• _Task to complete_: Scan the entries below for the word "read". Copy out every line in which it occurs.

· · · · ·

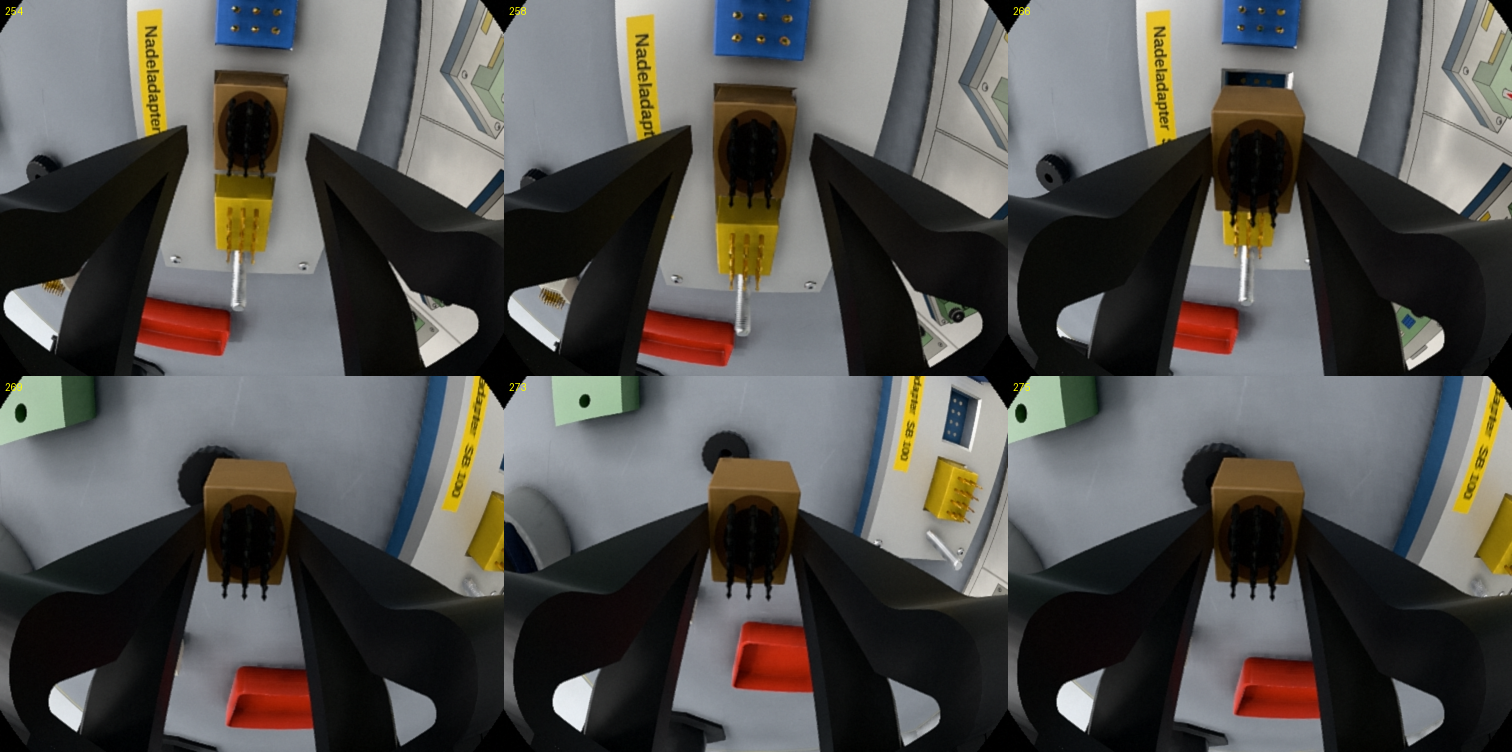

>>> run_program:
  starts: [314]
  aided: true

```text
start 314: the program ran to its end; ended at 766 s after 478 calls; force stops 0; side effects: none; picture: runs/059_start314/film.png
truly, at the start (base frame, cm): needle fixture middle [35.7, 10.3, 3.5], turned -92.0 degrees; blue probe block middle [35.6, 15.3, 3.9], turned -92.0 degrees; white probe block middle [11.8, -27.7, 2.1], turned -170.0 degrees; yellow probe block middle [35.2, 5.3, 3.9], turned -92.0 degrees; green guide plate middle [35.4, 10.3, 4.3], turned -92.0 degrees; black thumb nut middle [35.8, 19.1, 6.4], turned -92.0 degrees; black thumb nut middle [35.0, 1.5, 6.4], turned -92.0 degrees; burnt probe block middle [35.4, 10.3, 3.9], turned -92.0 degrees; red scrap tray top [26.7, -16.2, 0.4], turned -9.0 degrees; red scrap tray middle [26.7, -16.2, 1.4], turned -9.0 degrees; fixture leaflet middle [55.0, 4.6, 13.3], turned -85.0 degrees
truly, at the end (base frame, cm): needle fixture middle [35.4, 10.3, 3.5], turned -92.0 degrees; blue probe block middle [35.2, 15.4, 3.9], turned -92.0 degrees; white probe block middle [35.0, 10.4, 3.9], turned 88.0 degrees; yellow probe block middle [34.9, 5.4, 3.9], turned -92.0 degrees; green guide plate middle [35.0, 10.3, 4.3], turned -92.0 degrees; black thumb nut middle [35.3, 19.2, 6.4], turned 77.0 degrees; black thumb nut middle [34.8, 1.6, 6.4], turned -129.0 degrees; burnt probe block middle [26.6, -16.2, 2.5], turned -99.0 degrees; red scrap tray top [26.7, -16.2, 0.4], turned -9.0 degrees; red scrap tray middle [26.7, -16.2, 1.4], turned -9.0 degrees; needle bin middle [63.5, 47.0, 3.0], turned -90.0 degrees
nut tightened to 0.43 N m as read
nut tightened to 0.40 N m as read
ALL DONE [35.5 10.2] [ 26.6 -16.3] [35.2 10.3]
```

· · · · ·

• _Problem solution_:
nut tightened to 0.43 N m as read
nut tightened to 0.40 N m as read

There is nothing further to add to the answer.